Setting up the problem

Let us imagine we have a population of $N$ elements, a proportion $p$ of which shares a given character. The simplest example is that of a box containing $N$ balls, $n_1$ white and $n_2$ black. Let $p$ be the proportion of white balls, i.e. $p=n_1/N$. If we extract at random $m$ balls, then we roughly expect $m_1\approx n_1\times m/N = p\cdot m$ white and $m_2\approx n_2\times m/N = (N-n_1)\times m/N = (1-p)\cdot m $ black. A classical problem in probability theory is to infer the proportion $p$ from the observed (`measured') proportion $p_m = m_1/m$.

Obviously, if $m$ is equal to $N$, i.e. if we completely empty the box, then we acquire full knowledge of the box content and the solution is trivial. However, in most cases we are unable to analyze the entire population and we have to infer $p$ from a sample. Therefore, although $p_m$ can be a reasonable rough estimate of $p$, we can never be sure about the true proportion. At most, there are numerical values we shall believe more (those around $p_m$) and others we shall believe less. This problem was first tackled analytically by Laplace in 1774 [27].

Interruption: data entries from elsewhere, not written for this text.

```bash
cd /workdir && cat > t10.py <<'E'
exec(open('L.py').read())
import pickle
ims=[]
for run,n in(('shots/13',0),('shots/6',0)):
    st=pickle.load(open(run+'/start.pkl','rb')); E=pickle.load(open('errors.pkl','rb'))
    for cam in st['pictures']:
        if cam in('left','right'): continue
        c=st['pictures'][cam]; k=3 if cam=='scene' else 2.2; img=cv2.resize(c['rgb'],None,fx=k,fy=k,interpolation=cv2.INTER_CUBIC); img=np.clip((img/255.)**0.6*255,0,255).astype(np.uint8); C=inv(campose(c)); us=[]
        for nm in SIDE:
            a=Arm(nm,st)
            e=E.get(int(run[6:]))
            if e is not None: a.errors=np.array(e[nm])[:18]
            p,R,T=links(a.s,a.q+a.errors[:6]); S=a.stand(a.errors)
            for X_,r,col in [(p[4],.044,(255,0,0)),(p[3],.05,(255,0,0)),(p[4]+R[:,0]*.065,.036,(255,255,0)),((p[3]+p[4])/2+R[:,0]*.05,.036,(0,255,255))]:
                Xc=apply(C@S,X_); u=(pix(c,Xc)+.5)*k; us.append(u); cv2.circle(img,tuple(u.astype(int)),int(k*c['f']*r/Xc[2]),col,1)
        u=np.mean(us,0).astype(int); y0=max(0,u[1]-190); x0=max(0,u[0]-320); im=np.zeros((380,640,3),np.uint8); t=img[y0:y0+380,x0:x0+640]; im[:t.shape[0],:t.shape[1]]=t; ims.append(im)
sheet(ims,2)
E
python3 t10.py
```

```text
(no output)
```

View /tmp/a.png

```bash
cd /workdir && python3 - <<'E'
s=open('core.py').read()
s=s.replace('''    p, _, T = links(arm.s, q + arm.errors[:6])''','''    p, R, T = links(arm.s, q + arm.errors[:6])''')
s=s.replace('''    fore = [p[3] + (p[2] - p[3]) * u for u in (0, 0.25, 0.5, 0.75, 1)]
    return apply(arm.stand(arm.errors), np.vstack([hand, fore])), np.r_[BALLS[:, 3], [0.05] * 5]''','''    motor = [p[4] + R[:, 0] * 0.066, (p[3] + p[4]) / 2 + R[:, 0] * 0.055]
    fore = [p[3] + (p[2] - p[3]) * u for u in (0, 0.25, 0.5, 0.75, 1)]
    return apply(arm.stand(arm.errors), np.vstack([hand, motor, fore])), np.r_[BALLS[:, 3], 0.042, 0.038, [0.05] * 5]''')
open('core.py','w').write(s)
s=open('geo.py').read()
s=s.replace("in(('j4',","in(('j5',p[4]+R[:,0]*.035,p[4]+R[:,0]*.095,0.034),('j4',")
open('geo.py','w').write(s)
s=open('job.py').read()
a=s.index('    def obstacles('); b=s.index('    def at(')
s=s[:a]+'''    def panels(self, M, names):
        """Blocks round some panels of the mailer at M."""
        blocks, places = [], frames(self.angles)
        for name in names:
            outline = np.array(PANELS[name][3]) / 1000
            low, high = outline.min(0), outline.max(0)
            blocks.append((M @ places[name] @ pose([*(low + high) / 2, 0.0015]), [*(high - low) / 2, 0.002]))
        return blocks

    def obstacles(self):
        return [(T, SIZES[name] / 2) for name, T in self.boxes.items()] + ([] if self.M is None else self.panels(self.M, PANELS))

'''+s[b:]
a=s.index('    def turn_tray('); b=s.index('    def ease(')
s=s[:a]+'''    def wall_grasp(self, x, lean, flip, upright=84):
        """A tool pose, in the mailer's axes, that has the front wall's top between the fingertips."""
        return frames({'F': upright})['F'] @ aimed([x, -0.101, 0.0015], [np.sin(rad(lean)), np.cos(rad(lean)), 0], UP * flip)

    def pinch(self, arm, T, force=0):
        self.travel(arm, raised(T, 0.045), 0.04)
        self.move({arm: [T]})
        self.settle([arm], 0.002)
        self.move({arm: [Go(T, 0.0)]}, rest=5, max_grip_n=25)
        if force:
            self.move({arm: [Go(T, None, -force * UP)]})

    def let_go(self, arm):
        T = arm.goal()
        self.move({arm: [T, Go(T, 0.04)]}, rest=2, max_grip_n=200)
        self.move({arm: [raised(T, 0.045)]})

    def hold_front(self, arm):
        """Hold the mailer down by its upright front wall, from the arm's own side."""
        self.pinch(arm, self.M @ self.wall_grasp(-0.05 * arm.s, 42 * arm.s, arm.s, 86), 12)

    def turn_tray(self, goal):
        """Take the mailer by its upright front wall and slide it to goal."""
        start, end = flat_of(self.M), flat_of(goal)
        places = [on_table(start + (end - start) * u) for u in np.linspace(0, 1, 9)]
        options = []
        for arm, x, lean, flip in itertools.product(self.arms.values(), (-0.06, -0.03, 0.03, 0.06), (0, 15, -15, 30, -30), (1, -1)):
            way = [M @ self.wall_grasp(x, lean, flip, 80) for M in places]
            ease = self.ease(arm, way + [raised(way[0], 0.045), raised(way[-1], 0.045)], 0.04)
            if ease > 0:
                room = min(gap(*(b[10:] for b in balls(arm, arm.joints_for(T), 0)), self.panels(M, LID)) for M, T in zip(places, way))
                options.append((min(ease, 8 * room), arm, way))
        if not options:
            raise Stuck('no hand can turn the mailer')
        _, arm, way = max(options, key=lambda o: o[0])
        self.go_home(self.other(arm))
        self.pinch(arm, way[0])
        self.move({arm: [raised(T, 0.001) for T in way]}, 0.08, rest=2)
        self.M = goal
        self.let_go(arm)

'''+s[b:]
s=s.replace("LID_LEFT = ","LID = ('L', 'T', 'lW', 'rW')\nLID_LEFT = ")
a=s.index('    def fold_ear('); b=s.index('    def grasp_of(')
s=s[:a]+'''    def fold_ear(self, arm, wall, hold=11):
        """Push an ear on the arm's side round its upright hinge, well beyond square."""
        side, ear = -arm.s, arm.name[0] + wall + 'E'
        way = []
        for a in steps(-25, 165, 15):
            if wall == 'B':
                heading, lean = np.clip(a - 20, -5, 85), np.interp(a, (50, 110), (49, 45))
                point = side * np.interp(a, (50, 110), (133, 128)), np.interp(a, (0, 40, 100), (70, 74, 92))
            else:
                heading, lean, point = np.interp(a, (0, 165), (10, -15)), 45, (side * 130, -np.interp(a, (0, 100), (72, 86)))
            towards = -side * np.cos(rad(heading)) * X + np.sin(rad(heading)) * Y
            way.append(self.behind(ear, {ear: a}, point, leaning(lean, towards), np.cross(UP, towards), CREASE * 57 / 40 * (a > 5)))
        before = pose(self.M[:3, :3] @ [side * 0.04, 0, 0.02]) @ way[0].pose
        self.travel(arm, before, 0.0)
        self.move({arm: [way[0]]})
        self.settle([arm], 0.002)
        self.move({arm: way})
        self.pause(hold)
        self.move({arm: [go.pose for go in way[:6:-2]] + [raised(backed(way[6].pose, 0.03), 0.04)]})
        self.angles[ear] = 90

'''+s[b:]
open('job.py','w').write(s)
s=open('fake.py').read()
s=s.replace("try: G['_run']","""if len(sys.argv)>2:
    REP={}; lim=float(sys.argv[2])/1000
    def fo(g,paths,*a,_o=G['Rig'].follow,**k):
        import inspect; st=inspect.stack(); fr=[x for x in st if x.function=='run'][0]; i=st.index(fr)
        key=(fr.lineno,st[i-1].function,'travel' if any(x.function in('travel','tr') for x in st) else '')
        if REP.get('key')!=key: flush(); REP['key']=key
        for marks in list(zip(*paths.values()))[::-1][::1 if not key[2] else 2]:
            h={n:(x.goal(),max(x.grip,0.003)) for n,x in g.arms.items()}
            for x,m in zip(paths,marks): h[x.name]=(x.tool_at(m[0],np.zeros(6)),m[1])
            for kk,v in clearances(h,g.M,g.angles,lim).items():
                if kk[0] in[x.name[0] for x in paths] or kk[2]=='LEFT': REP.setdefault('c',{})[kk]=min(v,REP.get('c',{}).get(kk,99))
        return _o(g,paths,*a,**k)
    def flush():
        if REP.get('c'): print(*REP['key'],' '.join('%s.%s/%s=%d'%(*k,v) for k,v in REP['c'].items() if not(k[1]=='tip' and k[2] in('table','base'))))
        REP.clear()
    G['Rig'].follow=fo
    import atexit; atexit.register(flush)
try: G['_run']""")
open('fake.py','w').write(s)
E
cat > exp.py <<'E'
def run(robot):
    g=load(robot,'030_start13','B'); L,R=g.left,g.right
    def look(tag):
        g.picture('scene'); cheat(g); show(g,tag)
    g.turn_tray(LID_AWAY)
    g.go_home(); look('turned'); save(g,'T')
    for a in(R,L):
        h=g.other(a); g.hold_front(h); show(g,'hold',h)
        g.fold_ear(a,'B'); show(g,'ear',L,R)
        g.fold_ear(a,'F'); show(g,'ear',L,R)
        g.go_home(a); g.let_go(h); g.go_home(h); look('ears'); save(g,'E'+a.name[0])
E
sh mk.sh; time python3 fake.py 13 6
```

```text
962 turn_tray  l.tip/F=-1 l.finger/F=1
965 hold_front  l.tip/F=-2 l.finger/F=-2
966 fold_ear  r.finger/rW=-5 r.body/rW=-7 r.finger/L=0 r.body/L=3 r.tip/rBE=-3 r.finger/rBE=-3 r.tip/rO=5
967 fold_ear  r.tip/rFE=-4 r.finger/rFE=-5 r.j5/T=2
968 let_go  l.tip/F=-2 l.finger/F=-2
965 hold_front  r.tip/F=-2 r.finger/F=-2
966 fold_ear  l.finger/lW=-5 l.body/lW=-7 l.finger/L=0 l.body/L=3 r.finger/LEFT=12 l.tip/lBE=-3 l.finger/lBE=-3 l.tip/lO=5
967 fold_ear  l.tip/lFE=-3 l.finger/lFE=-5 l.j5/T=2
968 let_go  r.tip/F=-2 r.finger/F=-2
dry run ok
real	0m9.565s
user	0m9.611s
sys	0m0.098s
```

Let us now complicate the problem, taking into account the fact that we are not even sure about the characteristics of each sampled individual, as, instead, it happens with black and white balls. This is exactly what happens with infections of different kinds, unless the symptoms are so evident and unique to rule out any other explanation. We have then to rely on tests that are typically not perfect, especially if we have neither time nor money to inspect in detail each individual in order to really see the active agent. Sticking to tests providing only a binary response,6as we hear and read in the media, and assuming that such testing devices and procedures are planned to detect the infected individuals, we expect that if the answer is positive then there should be a quite high chance that the individual is really infected, and a small chance that she is not. Similarly, if the answer is negative, there should be a high chance that the individual is not infected. (The conditionals are due to the fact that there are other pieces of information to take into account, as we shall see.)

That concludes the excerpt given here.